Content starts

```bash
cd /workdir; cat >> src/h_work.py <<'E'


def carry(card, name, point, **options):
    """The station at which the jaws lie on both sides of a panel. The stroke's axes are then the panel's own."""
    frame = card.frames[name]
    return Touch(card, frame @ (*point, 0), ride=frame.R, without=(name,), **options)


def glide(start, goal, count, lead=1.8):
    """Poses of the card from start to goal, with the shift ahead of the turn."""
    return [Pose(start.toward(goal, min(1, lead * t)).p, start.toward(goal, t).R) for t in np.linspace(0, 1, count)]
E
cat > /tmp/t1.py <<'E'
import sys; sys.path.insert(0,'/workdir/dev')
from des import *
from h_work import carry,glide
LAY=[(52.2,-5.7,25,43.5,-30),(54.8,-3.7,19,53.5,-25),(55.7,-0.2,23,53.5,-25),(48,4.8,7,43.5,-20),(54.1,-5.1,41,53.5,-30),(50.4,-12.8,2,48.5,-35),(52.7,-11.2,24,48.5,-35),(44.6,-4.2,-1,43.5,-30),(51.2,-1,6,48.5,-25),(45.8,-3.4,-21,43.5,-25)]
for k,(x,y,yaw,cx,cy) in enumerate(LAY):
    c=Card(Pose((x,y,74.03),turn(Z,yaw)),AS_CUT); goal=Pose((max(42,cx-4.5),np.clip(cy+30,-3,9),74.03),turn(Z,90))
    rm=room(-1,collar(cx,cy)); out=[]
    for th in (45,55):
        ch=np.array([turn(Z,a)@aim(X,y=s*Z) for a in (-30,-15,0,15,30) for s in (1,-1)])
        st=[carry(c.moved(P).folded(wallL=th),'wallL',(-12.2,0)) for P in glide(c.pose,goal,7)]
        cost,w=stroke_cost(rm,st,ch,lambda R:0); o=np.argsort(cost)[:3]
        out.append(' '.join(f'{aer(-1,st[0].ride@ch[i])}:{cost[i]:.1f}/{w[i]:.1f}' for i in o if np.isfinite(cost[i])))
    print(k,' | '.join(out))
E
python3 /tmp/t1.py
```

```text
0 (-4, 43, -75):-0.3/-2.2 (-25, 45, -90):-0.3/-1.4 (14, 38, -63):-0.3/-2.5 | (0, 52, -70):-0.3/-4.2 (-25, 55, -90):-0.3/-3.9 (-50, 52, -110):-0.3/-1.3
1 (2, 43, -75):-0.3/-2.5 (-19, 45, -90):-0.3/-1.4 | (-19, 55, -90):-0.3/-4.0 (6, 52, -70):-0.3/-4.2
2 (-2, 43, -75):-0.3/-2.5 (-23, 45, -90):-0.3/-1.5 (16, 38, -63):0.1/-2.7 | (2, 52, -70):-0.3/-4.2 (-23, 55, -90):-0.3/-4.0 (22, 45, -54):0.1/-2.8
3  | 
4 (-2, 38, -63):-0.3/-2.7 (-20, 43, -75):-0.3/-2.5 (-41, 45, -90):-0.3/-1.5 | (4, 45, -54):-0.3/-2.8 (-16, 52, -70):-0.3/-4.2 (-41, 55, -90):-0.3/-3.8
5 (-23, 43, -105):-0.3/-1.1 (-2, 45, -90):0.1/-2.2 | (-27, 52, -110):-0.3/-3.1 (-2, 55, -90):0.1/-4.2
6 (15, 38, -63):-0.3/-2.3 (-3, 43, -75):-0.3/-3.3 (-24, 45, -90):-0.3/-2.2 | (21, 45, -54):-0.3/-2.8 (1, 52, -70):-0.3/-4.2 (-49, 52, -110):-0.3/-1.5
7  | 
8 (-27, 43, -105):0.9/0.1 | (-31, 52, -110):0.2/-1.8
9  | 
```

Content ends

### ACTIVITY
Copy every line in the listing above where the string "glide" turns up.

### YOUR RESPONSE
def glide(start, goal, count, lead=1.8):
from h_work import carry,glide
        st=[carry(c.moved(P).folded(wallL=th),'wallL',(-12.2,0)) for P in glide(c.pose,goal,7)]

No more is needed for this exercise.